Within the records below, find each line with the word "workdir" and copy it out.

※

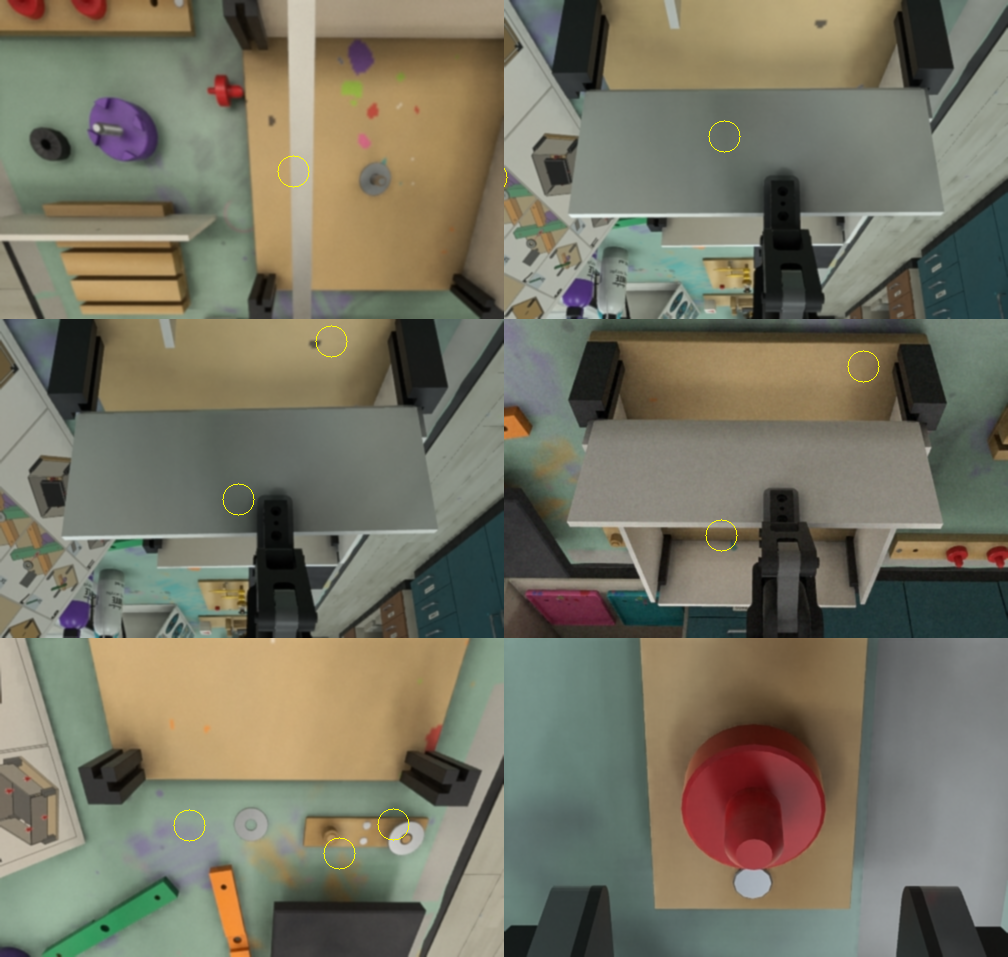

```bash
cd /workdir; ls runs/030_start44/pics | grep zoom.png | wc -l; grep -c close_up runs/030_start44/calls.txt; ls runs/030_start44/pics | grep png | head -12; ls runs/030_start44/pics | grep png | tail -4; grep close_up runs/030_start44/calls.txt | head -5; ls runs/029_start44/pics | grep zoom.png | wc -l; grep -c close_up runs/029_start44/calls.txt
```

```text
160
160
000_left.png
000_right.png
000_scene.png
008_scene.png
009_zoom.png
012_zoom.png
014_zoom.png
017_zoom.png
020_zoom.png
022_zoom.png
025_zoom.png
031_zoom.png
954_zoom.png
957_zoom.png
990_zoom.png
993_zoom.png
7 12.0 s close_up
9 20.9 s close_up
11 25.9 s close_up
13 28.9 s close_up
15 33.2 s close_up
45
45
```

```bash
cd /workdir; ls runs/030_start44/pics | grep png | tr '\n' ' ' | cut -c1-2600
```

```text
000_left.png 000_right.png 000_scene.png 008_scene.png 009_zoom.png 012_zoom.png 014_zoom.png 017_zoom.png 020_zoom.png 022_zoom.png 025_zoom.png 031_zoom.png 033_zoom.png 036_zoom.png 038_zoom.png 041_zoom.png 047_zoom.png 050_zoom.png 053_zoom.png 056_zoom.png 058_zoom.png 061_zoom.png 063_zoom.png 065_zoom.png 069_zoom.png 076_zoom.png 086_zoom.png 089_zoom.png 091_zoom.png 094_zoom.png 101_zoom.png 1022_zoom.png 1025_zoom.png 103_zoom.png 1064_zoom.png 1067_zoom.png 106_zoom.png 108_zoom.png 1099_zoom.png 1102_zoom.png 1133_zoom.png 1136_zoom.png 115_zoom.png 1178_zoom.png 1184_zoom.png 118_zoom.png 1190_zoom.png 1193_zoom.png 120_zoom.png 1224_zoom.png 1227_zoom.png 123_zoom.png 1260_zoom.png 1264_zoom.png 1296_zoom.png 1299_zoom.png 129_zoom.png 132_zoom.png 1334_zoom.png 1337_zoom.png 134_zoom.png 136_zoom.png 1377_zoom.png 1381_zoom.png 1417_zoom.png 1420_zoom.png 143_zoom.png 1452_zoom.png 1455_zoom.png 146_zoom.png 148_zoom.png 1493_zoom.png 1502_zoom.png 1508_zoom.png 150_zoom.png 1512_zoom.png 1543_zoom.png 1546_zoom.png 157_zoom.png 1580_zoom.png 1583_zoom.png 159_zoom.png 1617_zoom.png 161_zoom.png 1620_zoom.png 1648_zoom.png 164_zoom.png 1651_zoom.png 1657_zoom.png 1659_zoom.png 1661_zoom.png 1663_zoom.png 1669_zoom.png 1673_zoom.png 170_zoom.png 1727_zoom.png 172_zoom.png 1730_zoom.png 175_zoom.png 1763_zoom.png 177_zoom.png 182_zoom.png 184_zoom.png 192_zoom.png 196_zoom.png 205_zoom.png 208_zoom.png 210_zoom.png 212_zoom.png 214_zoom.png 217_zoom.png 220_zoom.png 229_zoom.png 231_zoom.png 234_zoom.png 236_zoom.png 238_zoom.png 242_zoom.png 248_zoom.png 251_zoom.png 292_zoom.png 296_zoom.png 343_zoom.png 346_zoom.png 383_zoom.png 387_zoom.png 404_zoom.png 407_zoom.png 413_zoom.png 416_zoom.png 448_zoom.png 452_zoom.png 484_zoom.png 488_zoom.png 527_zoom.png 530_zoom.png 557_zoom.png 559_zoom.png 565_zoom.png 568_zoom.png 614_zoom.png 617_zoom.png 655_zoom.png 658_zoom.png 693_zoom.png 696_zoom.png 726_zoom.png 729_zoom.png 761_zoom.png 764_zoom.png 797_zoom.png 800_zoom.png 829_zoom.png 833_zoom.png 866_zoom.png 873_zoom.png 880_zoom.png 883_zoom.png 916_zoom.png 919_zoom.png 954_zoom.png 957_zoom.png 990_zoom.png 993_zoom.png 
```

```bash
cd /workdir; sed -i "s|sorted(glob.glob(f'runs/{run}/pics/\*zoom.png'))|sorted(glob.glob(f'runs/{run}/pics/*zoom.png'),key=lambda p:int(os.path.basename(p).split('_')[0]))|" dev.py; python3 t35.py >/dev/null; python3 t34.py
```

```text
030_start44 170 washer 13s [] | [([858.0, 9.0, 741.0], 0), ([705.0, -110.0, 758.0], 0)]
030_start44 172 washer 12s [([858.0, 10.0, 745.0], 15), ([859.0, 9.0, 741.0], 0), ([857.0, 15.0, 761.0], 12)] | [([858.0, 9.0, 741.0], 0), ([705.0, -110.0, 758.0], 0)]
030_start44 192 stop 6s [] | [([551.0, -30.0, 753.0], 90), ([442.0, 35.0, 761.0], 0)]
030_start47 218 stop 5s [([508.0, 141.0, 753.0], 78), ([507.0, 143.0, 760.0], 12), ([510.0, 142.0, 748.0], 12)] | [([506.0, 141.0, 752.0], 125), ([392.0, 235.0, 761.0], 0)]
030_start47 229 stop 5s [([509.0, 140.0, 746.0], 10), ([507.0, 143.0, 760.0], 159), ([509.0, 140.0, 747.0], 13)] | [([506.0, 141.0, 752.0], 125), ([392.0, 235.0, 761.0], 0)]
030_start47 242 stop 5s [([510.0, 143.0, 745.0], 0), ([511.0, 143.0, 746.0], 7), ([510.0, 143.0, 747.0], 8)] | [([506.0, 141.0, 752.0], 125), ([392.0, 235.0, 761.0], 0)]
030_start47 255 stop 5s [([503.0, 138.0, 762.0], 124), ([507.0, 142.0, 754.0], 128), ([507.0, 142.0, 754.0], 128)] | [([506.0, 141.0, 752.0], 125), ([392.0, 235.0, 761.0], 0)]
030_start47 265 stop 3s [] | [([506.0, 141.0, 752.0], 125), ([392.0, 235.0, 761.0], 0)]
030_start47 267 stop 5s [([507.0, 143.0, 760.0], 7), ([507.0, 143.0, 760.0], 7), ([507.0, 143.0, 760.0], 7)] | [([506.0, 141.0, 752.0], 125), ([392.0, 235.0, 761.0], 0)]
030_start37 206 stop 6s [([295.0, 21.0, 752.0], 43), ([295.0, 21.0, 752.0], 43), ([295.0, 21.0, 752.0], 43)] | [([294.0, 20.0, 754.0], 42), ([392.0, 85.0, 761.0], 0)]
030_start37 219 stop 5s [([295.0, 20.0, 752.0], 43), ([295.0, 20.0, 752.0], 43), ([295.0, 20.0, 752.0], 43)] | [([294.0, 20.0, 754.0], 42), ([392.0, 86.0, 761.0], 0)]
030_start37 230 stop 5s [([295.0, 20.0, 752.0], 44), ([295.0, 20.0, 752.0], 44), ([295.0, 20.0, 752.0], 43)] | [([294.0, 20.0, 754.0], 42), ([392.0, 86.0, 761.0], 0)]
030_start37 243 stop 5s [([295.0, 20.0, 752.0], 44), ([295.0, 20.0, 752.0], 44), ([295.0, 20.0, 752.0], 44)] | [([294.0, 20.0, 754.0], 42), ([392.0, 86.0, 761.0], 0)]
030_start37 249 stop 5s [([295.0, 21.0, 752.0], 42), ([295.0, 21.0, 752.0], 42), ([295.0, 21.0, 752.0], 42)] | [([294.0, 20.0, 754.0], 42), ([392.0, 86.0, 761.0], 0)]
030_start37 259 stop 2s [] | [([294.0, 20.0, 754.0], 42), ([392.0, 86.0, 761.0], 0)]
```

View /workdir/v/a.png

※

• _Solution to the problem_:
cd /workdir; ls runs/030_start44/pics | grep zoom.png | wc -l; grep -c close_up runs/030_start44/calls.txt; ls runs/030_start44/pics | grep png | head -12; ls runs/030_start44/pics | grep png | tail -4; grep close_up runs/030_start44/calls.txt | head -5; ls runs/029_start44/pics | grep zoom.png | wc -l; grep -c close_up runs/029_start44/calls.txt
cd /workdir; ls runs/030_start44/pics | grep png | tr '\n' ' ' | cut -c1-2600
cd /workdir; sed -i "s|sorted(glob.glob(f'runs/{run}/pics/\*zoom.png'))|sorted(glob.glob(f'runs/{run}/pics/*zoom.png'),key=lambda p:int(os.path.basename(p).split('_')[0]))|" dev.py; python3 t35.py >/dev/null; python3 t34.py
View /workdir/v/a.png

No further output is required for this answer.